Kuwait’s most recent attempt to resurrect the privatisation bill came unstuck in June, when draft legislation provisionally approved by the cabinet was swept aside with the rest of parliament.

The Constitutional Court’s move to invalidate February’s election – which had seen significant gains by opposition Islamist parties – forces the emirate to once again go through the motions for new legislation.

“[The interim] parliament will be dismissed but we don’t yet know when exactly,” airline PR director Adel Boresly said, in reference to the pro-government ministers drafted in following the dissolution.

“There are some important decrees with the government that will be issued in between parliaments,” he explained. “The Emir will decide on these issues during that period of time. The parties will have two months’ election time for campaigning, and during that period the important decrees to run the government issues will be announced.”

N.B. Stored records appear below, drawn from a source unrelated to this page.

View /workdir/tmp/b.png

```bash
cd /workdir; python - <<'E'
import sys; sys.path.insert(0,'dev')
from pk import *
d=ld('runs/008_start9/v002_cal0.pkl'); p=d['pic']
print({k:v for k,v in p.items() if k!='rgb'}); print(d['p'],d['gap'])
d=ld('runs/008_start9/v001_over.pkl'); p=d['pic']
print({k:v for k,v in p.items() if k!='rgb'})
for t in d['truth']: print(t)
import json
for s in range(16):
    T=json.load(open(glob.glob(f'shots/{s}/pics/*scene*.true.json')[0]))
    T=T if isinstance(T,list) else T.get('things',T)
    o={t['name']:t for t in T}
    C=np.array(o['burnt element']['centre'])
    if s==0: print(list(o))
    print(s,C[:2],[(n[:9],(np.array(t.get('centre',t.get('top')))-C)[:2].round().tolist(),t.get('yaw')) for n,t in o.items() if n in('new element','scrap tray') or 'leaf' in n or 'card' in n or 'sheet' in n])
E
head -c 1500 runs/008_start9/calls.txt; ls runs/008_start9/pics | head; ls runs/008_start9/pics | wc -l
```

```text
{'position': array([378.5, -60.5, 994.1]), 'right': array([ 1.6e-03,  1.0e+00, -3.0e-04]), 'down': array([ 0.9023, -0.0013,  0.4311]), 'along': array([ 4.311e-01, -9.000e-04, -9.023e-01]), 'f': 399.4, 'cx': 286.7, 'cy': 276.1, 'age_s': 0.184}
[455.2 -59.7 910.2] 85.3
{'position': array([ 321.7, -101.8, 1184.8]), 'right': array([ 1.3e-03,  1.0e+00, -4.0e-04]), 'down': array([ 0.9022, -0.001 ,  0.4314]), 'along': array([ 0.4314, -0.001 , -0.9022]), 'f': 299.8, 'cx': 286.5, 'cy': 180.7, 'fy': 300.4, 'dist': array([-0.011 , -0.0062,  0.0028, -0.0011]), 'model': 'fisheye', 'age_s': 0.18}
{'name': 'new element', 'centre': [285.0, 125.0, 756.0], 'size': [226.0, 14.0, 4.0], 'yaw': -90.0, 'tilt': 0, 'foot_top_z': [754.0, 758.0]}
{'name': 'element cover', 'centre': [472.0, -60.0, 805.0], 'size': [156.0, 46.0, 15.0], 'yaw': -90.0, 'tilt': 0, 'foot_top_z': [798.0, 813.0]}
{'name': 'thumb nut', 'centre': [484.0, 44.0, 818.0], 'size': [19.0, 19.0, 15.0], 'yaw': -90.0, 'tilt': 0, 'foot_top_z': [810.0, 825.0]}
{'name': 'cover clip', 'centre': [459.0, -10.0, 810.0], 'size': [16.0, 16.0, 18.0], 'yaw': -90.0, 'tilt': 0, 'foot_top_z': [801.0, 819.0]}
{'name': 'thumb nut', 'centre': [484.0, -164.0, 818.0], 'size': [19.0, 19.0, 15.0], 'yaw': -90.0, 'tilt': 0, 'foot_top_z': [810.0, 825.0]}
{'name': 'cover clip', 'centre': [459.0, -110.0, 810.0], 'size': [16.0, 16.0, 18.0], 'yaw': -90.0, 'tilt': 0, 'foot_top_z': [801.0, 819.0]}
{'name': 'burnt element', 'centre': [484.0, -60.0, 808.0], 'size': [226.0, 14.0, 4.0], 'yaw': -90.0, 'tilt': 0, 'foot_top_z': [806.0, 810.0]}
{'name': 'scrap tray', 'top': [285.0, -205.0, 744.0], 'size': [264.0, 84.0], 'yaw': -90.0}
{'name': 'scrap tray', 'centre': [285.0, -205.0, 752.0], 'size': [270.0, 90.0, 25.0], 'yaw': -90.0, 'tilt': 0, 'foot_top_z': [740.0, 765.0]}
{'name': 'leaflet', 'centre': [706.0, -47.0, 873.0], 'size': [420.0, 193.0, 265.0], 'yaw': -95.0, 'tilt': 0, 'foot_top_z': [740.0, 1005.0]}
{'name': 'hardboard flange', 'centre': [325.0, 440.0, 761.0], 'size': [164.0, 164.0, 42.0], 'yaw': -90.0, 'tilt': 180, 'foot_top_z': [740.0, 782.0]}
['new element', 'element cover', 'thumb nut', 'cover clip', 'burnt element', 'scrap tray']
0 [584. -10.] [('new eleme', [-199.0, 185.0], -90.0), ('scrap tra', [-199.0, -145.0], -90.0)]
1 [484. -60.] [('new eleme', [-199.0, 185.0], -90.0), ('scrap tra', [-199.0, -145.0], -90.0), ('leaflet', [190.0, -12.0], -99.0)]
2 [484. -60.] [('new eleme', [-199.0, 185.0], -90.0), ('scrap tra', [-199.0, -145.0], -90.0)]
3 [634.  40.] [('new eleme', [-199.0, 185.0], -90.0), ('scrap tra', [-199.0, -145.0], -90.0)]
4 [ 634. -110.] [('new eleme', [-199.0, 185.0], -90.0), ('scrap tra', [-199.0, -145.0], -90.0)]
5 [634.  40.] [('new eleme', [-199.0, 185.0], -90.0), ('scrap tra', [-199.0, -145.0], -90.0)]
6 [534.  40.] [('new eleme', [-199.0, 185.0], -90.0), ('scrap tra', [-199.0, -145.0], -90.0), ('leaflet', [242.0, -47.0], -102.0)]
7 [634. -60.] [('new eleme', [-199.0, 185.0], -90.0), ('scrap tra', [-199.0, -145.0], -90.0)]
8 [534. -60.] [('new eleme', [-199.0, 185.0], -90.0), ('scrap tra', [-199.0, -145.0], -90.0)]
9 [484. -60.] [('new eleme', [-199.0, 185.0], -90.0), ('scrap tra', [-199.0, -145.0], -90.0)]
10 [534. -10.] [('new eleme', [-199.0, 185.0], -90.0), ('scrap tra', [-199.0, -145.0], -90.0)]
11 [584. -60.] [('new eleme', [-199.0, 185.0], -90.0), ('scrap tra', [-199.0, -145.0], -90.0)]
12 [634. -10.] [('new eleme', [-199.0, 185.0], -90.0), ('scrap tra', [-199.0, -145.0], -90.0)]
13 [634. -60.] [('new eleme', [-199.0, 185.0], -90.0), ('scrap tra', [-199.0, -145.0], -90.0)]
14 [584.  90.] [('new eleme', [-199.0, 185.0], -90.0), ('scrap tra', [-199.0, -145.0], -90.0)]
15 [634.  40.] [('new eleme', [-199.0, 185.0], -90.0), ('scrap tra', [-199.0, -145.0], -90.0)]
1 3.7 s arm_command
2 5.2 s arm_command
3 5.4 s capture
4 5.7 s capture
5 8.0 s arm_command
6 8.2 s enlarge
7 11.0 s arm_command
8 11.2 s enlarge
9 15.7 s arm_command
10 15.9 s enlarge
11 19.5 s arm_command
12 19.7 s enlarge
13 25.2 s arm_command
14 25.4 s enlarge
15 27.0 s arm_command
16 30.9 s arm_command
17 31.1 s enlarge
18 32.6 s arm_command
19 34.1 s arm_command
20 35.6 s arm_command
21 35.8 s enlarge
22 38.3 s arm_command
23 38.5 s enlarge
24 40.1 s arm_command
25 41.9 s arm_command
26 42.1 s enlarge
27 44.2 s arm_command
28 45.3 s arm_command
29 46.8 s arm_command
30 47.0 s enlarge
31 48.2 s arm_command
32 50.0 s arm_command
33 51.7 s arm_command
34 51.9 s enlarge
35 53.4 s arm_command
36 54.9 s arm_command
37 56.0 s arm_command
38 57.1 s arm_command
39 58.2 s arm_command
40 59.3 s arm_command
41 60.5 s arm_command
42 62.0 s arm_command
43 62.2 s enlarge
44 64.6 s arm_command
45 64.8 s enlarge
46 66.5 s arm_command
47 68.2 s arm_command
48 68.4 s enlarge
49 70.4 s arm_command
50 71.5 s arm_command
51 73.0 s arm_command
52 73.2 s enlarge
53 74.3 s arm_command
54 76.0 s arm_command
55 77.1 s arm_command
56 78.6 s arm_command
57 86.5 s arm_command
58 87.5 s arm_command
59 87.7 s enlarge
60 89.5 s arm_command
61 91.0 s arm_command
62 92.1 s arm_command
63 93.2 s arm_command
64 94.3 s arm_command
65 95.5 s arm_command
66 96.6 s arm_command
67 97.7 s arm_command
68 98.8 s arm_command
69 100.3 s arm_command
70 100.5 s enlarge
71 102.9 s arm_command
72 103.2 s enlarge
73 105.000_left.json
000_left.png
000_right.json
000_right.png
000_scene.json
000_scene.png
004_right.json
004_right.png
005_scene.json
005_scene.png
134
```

While the parliamentary machine prepares to reboot, KAC’s long-awaited and sorely-needed fleet renewal has once again been kicked into the long grass.

Boresly said the flag carrier drafted two ‘operational plans’ for short-term fleet renewal in the wake of the Medina incident, advocating the leasing of either five or ten new jets. Direct aircraft orders will only be placed after privatisation has come to fruition – a distant prospect that entails selling a 35% stake to new strategic investors, and pushing through controversial staff restructuring.

But privatisation and fleet renewal are not the only aviation issues winding their way slowly through Kuwait’s dysfunctional parliament. The airline’s long-running row with Iraqi Airways – which it accuses of stealing ten civilian jets during the Second Gulf War – is also back on the agenda.

Reports from Baghdad in March indicated that Iraq had agreed to pay $500 million in compensation to Kuwait to end the bitter dispute. That marked a significant discount to the $1.2 billion in damages awarded by Britain’s High Court, but sources say the payments have failed to materialise.

Questions persist not just over whether the two parliaments stand by the deal, but more fundamentally over “whether this was even a real settlement to start with”, one person close to the matter said.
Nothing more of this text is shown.